Orange-breasted Falcon Falco deiroleucus
Orange-breasted Falcon, Tikal, Guatemala, March 2015 - click on image for a larger view Tikal, Guatemala
March 2015

The Orange-breasted Falcon is distributed in tropical South America with a disjunct population in Central America from southern Mexico to Panama. It used to be assumed that it nested only around the periphery of the Amazon Basin but recent records suggest that it is found throughout that area. See the distribution map at Birdlife International. It is classified as Near Threatened reflecting the threat that deforestation poses to this species.

Orange-breasted Falcon, Tikal, Guatemala, March 2015 - click on image for a larger view It is similar to Bat Falcon F. rufigularis but is larger with relatively shorter wings and tail and a heavier bill. In flight it resembles Peregrine Falcon F. peregrinus while the Bat Falcon can be mistaken for a swift.

It is found mainly in tropical forest and nests in a cavity either in a tall emergent tree or in cliffs.
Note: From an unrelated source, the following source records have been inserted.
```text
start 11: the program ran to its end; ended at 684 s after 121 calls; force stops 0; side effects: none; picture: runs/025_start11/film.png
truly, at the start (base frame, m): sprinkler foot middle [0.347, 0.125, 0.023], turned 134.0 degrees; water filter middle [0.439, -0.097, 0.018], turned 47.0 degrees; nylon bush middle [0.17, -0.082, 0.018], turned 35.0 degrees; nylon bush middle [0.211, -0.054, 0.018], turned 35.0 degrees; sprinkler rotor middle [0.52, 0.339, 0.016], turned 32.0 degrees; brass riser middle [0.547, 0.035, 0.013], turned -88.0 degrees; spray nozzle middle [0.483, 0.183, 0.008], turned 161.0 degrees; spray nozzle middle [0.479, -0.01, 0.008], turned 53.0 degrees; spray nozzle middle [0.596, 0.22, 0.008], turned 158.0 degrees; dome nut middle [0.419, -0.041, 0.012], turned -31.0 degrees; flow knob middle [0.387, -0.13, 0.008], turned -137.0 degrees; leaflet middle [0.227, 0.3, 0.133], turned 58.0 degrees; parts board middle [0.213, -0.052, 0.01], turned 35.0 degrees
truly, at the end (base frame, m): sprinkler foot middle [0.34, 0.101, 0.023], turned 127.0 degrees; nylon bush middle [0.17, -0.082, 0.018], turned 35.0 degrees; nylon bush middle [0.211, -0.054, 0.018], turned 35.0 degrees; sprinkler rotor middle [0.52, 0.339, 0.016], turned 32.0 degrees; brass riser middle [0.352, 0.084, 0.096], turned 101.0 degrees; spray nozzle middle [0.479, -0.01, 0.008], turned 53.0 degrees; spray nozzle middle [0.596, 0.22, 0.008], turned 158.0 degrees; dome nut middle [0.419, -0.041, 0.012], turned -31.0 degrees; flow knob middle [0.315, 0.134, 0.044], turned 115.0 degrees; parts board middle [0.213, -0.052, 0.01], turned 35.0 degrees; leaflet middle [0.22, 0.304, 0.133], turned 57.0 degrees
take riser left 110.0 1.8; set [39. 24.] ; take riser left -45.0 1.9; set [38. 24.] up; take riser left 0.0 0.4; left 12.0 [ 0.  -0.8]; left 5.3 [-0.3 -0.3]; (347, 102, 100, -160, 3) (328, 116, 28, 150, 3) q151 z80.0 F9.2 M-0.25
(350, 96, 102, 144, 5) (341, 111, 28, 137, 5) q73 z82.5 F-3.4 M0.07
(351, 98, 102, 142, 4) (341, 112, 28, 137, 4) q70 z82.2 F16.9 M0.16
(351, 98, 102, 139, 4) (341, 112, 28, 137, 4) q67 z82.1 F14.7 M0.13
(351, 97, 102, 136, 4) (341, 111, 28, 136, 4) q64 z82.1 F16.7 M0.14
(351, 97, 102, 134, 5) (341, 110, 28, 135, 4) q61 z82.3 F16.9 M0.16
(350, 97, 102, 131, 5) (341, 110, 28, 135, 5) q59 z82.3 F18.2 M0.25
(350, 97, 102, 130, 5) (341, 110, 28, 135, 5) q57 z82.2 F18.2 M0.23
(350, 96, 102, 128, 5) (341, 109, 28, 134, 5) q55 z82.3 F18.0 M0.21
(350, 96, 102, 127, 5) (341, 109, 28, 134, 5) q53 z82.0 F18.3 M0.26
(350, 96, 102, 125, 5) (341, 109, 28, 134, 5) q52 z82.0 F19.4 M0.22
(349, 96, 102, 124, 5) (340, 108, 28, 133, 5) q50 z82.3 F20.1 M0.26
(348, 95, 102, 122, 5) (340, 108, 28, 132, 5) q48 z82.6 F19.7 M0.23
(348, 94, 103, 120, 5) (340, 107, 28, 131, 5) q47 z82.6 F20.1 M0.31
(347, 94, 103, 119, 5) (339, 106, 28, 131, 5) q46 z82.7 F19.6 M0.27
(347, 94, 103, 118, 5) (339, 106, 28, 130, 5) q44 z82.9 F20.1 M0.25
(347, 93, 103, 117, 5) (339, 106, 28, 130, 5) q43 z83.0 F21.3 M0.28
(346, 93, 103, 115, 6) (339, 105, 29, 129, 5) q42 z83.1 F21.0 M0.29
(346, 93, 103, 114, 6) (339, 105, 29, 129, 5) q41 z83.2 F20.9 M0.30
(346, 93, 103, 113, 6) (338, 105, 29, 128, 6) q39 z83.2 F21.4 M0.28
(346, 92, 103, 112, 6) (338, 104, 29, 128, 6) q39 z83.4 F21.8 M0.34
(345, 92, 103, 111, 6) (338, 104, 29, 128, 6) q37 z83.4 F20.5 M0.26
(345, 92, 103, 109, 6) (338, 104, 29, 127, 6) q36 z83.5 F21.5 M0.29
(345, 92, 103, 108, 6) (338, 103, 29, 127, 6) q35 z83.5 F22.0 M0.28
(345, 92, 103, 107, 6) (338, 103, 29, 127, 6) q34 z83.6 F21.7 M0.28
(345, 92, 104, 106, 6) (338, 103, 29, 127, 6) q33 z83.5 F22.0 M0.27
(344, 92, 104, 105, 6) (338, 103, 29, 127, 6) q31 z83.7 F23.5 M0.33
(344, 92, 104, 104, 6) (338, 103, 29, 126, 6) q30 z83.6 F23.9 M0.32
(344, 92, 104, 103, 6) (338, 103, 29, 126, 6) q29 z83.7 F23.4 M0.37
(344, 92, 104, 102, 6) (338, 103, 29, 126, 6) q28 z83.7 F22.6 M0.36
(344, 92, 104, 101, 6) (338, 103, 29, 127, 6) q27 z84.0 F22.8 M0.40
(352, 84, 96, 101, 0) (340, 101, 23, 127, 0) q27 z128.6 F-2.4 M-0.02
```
I was told that at Tikal a pair was nesting at the top of a Mayan pyramid. Frank B Smythe in his "Birds of Tikal" (1966) says "At Tikal we found them nesting in the roof-comb of Pyramid Temple II, in the Great Plaza, June 1963". This bird was feeding on a tree behind Temple II before it flew off.

They prey mainly on birds such as pigeons, jays and parrots.